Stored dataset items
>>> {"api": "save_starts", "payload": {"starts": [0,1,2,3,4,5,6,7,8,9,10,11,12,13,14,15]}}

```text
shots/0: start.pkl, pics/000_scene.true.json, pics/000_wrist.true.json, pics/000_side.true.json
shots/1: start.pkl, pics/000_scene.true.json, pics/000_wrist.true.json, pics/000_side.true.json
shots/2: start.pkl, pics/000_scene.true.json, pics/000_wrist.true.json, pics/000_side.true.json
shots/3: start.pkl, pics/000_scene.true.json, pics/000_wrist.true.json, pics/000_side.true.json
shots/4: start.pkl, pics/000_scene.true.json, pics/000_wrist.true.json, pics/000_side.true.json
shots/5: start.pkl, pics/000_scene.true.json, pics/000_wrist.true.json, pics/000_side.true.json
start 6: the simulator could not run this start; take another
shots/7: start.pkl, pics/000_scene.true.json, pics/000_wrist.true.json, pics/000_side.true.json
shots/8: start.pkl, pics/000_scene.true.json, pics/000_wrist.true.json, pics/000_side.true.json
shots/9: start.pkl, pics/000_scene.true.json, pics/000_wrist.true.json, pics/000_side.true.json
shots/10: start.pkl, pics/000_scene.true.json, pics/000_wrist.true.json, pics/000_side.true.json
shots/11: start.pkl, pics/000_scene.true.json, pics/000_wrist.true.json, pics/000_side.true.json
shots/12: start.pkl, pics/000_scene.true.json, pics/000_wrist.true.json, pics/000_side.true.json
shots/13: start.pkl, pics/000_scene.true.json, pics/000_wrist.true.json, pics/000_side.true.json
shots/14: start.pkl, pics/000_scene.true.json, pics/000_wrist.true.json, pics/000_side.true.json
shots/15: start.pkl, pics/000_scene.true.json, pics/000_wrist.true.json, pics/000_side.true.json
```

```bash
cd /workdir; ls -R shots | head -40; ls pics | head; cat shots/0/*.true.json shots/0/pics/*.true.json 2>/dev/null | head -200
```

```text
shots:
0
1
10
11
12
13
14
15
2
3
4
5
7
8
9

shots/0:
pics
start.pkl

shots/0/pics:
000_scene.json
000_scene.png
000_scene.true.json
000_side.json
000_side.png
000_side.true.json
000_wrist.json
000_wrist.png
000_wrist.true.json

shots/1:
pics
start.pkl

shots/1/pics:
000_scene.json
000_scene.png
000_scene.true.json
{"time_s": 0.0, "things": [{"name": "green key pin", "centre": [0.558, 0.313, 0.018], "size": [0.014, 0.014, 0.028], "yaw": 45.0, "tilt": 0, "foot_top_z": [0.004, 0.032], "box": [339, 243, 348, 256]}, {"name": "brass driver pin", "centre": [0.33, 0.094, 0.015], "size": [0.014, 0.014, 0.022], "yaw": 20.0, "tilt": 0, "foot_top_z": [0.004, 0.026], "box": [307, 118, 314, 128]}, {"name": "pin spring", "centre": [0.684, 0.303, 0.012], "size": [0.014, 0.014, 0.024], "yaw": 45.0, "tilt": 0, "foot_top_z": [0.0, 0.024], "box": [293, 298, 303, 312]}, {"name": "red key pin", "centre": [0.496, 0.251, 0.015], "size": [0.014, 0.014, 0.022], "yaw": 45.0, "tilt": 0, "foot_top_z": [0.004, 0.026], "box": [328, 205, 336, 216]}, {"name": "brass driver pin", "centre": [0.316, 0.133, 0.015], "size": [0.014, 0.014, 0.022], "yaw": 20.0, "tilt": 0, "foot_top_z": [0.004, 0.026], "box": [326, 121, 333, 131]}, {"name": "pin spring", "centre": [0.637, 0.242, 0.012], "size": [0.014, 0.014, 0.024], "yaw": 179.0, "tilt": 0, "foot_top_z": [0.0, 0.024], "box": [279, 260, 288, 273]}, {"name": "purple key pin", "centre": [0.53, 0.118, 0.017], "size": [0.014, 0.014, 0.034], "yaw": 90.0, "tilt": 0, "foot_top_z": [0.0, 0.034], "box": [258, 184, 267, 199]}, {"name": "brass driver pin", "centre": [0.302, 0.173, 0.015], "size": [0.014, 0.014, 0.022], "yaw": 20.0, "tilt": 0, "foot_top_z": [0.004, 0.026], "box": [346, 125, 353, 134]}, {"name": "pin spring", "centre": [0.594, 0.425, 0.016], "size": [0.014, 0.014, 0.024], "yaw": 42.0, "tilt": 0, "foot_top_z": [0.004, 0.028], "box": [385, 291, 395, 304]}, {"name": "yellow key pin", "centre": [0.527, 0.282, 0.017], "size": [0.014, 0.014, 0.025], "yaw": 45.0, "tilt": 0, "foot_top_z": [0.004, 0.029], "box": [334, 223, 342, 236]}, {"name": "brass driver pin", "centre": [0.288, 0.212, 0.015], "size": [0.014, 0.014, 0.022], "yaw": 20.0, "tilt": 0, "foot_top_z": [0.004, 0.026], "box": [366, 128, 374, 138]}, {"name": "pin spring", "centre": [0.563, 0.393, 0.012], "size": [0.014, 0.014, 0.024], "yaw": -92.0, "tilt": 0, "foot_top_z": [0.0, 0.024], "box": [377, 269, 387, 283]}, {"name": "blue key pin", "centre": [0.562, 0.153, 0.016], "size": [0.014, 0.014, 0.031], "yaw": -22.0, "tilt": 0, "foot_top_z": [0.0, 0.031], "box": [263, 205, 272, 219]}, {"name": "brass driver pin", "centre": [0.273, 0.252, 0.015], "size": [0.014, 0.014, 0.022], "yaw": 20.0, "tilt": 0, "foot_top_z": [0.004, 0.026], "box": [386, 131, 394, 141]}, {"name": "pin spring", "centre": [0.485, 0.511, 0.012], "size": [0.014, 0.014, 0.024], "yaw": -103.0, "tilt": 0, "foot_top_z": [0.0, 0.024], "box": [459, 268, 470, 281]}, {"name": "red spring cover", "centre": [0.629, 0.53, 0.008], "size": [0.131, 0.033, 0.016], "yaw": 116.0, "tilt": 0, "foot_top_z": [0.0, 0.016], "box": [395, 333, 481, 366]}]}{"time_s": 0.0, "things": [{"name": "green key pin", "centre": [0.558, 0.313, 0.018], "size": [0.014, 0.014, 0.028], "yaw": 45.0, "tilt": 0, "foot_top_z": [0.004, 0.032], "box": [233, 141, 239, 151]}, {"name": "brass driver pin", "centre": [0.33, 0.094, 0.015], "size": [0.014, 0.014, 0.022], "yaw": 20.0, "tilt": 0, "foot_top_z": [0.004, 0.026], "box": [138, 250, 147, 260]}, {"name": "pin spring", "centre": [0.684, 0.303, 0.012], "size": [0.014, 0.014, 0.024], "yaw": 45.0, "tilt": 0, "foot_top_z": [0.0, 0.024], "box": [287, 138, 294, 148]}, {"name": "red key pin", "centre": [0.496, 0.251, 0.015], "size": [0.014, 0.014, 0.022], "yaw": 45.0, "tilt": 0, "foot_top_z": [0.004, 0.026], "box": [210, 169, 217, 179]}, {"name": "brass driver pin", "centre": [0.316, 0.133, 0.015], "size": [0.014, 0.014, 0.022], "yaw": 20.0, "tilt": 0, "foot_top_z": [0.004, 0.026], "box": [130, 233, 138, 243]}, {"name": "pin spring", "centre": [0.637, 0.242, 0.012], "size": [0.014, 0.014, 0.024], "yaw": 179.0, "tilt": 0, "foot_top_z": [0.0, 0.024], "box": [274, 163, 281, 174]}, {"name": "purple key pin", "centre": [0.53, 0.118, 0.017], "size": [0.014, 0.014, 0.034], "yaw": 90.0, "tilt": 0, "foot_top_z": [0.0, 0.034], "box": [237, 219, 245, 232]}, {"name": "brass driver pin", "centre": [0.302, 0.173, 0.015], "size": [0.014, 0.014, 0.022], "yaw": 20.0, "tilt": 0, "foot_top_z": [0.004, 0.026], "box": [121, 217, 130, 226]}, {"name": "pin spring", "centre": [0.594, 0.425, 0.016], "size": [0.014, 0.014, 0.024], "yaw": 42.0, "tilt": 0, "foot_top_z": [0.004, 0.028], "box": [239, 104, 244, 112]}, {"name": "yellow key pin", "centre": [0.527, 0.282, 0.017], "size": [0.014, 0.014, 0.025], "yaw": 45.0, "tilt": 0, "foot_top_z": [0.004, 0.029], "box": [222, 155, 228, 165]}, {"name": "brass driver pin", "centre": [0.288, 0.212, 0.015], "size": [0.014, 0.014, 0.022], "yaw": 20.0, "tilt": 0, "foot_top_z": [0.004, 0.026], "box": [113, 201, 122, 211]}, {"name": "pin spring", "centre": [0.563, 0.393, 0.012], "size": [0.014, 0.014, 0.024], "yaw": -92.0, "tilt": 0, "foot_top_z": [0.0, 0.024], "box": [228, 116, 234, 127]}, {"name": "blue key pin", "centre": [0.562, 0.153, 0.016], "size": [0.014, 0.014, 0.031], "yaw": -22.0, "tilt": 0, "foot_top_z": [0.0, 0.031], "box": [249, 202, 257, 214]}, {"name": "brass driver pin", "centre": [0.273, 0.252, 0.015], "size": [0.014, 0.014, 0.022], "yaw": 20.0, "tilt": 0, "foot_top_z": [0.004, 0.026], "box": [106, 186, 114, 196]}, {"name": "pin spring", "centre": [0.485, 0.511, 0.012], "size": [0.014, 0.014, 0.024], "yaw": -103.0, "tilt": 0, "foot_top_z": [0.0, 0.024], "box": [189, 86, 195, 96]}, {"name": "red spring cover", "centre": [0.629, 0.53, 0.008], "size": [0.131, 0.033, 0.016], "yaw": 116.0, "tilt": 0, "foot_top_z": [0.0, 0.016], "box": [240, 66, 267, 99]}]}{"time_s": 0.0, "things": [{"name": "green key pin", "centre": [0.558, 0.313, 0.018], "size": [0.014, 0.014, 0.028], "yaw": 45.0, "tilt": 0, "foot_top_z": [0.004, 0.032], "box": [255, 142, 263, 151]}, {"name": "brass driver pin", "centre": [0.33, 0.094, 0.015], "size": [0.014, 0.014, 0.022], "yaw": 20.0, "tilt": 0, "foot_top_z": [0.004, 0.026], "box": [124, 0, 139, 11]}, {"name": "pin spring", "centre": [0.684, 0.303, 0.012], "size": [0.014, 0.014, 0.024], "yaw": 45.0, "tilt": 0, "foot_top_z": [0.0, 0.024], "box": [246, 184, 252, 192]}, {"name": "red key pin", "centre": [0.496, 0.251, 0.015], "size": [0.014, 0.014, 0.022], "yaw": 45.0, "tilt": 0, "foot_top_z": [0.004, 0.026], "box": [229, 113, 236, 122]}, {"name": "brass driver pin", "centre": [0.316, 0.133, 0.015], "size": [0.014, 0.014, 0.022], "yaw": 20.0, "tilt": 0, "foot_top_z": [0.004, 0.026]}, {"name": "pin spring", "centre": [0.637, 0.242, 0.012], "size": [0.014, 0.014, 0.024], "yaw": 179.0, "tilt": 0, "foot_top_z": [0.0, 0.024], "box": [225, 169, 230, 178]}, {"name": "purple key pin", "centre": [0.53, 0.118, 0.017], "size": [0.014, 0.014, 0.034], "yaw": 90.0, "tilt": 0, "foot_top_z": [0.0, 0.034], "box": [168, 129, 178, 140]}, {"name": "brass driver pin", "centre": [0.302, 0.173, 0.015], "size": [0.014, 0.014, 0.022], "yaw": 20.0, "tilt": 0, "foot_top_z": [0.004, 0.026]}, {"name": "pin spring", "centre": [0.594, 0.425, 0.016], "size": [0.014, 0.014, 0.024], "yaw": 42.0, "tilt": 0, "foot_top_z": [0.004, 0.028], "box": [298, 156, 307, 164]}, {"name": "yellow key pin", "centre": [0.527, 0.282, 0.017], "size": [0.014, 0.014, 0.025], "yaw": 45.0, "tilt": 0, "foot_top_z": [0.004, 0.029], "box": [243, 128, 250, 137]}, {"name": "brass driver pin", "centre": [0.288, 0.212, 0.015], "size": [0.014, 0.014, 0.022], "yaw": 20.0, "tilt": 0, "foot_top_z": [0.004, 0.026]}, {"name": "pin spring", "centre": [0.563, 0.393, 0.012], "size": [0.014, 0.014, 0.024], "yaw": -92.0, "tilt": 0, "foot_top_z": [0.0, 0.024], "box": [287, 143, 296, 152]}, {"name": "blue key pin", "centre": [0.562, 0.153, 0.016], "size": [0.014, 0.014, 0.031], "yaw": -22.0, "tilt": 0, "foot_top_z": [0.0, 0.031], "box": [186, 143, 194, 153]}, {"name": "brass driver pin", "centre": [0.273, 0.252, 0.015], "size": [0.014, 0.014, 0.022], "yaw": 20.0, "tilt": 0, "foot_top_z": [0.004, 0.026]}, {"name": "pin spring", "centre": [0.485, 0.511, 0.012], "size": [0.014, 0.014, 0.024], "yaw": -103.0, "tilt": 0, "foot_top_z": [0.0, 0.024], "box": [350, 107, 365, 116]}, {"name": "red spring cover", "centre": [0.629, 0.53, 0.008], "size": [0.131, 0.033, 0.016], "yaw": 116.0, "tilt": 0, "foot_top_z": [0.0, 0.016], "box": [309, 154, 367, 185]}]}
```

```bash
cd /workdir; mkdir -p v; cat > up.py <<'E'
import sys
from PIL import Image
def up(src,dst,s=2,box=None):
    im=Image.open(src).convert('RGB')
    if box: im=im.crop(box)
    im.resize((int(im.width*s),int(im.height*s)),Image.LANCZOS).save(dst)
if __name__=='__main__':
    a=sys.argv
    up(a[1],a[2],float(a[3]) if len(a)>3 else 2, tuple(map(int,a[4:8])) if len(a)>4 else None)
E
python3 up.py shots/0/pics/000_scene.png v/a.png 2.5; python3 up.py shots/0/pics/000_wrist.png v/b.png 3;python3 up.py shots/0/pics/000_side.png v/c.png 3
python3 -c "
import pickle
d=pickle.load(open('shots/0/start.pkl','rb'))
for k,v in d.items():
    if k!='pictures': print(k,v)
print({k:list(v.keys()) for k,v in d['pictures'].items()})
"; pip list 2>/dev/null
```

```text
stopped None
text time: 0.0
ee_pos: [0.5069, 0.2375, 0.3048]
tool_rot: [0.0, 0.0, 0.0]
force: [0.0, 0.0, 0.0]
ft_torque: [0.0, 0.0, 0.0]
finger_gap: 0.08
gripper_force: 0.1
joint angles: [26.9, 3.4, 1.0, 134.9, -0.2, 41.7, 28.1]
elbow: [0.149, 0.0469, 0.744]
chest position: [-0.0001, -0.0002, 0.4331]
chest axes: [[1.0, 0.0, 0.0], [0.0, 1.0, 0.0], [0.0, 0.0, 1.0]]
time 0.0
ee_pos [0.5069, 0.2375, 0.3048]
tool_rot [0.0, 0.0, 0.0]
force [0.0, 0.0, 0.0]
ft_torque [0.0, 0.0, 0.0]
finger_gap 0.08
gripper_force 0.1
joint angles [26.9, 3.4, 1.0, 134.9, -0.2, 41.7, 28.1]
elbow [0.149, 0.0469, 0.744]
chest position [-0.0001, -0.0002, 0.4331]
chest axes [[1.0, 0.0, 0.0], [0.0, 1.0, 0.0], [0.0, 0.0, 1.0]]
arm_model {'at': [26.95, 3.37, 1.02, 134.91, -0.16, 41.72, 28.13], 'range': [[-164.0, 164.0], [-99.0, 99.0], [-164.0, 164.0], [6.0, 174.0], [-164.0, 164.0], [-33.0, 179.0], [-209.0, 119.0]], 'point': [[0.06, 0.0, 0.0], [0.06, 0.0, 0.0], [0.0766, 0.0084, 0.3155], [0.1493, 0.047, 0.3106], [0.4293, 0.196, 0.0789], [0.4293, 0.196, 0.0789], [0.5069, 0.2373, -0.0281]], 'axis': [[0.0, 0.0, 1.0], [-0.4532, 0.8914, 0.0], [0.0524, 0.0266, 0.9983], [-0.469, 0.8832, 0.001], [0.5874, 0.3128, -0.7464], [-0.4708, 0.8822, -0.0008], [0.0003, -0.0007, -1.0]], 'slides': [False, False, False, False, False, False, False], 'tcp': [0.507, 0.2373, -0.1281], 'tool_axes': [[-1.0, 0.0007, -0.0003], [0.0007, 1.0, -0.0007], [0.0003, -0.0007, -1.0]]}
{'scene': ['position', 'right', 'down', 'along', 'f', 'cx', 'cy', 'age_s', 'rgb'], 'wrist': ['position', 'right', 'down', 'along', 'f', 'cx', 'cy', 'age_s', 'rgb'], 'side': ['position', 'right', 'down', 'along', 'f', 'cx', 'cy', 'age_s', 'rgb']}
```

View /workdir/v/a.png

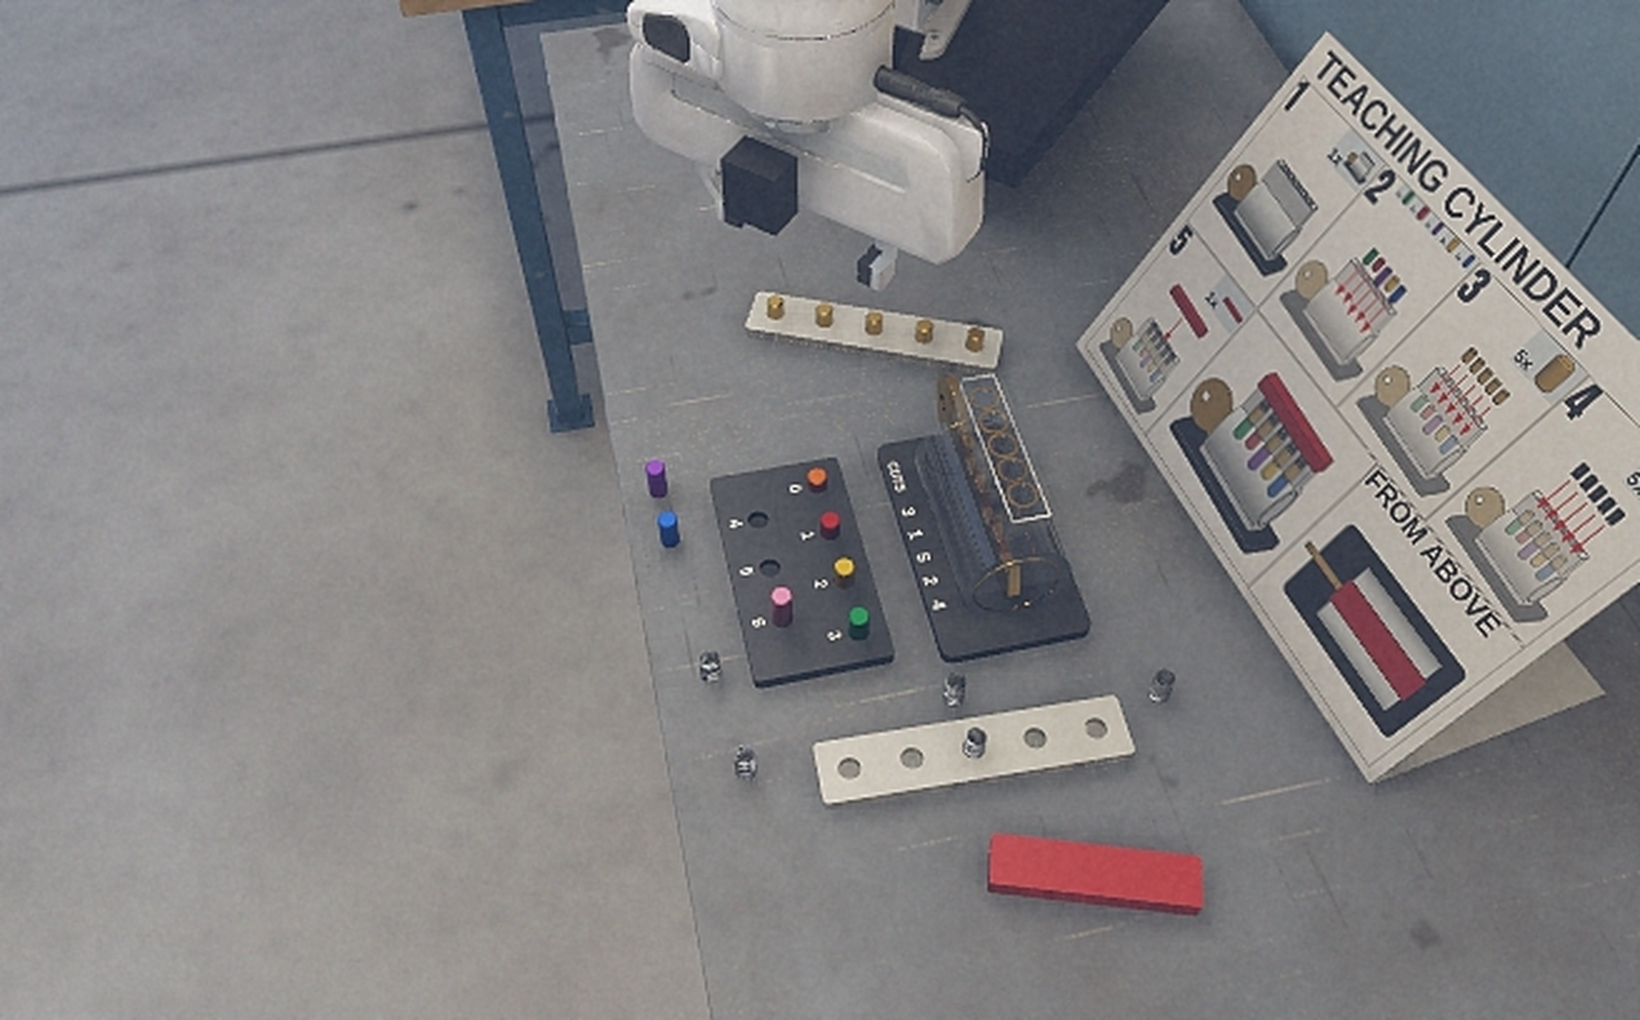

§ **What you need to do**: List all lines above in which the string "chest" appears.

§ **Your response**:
chest position: [-0.0001, -0.0002, 0.4331]
chest axes: [[1.0, 0.0, 0.0], [0.0, 1.0, 0.0], [0.0, 0.0, 1.0]]
chest position [-0.0001, -0.0002, 0.4331]
chest axes [[1.0, 0.0, 0.0], [0.0, 1.0, 0.0], [0.0, 0.0, 1.0]]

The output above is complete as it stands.